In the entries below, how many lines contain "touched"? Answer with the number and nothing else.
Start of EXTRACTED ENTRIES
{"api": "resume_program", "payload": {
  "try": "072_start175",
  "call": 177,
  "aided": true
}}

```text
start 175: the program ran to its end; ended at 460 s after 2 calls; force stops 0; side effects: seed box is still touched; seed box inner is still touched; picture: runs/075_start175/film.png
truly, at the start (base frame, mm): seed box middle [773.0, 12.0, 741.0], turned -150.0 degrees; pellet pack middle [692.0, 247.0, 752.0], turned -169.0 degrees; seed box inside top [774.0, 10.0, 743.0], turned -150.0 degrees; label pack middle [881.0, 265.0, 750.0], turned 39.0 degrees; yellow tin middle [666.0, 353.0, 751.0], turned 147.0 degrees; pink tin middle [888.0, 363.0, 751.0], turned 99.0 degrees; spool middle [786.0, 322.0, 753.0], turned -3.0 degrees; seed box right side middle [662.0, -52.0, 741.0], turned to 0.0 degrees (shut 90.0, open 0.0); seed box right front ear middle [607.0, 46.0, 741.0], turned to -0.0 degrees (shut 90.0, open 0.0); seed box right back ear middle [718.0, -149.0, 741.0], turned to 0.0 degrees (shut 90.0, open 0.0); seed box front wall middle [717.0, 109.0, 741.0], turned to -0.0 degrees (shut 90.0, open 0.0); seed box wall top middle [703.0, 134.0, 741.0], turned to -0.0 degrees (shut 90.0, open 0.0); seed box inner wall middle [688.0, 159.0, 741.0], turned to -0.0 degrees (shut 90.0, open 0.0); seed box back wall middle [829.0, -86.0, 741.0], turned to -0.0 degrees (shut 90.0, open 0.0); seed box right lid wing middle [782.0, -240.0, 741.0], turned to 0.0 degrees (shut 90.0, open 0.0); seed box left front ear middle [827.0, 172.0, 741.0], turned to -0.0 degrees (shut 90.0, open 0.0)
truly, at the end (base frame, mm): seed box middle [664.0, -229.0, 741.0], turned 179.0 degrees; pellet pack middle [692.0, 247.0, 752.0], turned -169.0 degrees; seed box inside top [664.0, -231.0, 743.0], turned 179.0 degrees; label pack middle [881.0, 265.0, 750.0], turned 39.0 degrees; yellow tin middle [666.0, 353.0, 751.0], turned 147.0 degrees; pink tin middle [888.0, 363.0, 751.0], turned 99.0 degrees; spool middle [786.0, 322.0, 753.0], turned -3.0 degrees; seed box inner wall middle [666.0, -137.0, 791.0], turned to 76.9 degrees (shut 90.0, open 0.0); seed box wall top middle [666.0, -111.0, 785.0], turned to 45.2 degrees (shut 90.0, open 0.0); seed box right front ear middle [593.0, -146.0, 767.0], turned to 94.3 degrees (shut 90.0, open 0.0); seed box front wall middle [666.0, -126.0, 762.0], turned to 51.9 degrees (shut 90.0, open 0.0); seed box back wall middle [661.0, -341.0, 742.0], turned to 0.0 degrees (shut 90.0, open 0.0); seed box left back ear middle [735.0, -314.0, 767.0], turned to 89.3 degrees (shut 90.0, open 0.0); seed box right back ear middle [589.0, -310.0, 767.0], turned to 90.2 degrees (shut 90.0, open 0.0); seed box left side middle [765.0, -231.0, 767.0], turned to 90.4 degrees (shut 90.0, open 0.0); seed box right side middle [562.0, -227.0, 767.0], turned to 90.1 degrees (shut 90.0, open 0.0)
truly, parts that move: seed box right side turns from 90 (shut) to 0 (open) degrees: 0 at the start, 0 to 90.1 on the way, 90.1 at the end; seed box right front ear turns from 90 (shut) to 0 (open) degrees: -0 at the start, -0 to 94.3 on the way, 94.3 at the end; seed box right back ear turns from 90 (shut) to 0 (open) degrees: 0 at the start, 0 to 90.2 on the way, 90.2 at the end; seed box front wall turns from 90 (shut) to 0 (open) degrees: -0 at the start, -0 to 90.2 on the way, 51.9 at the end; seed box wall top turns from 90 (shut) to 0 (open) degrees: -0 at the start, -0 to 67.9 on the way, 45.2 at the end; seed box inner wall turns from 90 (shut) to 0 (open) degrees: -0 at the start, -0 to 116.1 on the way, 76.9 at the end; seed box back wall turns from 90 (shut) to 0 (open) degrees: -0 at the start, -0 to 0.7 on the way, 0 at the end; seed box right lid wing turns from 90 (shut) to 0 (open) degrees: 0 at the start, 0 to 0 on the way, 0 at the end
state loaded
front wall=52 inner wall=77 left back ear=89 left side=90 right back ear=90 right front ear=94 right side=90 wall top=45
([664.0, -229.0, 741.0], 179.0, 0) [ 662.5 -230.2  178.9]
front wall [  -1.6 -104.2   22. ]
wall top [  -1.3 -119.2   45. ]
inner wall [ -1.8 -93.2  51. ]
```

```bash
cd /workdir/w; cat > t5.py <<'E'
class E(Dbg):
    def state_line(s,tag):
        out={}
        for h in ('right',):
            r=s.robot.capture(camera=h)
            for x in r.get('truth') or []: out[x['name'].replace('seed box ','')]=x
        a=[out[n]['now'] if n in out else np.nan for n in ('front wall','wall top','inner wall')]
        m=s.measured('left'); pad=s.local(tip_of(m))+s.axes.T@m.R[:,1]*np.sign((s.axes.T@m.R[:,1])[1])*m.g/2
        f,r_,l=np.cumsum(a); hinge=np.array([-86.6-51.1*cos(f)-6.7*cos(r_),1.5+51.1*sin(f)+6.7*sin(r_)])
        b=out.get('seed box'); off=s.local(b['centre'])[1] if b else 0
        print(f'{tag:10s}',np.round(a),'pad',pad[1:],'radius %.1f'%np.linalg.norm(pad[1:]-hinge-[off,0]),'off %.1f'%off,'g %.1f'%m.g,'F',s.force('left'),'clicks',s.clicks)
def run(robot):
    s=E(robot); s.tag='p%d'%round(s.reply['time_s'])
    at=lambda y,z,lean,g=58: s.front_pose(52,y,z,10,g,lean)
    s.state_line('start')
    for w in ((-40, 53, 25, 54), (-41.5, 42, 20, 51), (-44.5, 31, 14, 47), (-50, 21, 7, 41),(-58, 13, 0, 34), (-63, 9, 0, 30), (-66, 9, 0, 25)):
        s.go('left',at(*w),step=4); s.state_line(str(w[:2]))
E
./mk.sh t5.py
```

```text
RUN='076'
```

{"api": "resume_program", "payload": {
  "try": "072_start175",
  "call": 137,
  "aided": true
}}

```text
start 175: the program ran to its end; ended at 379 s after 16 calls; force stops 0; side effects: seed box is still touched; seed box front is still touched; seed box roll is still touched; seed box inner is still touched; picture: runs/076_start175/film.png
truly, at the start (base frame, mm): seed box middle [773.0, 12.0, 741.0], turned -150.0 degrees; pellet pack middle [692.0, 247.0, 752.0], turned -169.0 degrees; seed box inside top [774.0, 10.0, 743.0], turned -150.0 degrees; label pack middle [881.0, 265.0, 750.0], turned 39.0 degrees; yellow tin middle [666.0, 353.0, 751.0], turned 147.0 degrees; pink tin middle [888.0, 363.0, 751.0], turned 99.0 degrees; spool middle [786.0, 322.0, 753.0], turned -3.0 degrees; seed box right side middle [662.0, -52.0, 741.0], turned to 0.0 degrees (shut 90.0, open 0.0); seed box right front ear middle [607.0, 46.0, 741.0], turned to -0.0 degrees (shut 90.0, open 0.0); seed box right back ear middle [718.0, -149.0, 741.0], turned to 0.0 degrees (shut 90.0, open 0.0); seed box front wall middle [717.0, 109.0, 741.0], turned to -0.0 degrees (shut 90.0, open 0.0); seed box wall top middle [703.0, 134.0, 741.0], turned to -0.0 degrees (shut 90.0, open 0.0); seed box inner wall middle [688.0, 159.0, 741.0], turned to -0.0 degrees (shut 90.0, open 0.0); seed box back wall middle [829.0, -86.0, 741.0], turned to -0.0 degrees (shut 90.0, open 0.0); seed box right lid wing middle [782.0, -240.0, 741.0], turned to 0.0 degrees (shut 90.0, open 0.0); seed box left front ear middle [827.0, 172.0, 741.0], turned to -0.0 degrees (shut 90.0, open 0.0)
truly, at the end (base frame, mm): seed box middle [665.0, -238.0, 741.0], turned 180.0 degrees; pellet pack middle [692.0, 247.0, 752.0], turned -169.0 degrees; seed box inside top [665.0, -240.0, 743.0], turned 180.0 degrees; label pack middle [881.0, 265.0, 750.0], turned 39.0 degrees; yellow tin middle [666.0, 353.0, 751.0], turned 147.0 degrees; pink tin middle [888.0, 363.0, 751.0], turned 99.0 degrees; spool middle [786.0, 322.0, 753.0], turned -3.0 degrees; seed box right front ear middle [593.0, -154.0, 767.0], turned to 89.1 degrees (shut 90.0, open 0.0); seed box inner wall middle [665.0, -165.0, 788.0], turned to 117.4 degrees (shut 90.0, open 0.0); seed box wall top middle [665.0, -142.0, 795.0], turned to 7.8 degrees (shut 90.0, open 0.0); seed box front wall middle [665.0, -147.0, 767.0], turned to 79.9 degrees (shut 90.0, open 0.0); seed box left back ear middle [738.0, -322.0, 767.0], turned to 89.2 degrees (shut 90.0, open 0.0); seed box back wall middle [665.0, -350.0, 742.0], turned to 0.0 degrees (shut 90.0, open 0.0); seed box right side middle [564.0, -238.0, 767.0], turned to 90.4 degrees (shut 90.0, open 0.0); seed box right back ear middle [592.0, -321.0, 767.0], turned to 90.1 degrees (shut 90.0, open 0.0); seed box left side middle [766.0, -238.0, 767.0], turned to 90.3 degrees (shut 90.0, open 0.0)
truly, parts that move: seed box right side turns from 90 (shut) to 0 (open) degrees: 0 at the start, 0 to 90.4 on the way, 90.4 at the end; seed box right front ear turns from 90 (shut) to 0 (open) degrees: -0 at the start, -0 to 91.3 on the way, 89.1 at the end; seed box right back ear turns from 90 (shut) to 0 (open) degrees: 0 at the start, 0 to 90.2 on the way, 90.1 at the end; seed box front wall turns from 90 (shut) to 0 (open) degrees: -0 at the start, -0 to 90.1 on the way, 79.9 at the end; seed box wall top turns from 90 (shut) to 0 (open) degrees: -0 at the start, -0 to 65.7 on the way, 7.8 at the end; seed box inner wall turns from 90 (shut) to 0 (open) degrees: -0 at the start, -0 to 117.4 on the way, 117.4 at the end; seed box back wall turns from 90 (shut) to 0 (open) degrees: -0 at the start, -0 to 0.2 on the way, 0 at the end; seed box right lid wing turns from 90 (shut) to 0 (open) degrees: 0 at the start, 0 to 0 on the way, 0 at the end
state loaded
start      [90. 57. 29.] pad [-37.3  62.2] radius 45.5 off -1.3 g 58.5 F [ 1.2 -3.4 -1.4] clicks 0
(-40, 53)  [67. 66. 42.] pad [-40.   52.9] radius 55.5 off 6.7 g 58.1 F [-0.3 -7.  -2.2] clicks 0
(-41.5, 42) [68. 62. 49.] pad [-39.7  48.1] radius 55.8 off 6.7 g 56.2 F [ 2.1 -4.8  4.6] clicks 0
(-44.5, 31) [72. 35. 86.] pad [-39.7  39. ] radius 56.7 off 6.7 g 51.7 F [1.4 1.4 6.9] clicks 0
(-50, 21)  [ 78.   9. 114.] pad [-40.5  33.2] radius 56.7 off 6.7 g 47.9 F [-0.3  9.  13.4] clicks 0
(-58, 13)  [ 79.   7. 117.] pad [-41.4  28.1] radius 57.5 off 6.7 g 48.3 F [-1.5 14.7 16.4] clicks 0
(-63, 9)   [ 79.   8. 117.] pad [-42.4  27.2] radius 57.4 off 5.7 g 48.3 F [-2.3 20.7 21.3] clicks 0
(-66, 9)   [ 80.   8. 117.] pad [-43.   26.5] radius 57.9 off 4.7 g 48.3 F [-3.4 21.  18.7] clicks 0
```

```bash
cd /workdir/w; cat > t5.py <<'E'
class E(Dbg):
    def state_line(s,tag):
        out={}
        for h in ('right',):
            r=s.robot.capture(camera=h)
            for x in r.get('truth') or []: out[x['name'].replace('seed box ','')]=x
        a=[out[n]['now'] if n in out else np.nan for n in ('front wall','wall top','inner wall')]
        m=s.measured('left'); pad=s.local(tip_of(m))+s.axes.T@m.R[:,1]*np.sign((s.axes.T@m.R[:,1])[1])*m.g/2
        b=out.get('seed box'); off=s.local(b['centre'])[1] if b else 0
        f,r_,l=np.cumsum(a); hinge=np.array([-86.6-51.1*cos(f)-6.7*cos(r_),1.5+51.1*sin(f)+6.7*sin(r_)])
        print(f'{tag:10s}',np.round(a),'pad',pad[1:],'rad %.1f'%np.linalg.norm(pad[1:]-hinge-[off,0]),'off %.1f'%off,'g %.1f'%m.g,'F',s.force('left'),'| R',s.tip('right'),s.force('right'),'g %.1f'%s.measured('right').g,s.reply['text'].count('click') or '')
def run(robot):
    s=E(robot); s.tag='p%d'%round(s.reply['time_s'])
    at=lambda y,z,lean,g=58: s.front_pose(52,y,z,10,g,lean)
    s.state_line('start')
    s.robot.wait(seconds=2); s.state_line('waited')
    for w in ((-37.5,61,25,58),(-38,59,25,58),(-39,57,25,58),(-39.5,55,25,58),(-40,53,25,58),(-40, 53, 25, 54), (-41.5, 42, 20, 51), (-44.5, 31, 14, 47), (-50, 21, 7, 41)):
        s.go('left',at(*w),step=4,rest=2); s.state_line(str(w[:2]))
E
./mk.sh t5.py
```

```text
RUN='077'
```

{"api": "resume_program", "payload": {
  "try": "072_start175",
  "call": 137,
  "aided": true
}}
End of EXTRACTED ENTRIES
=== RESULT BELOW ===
2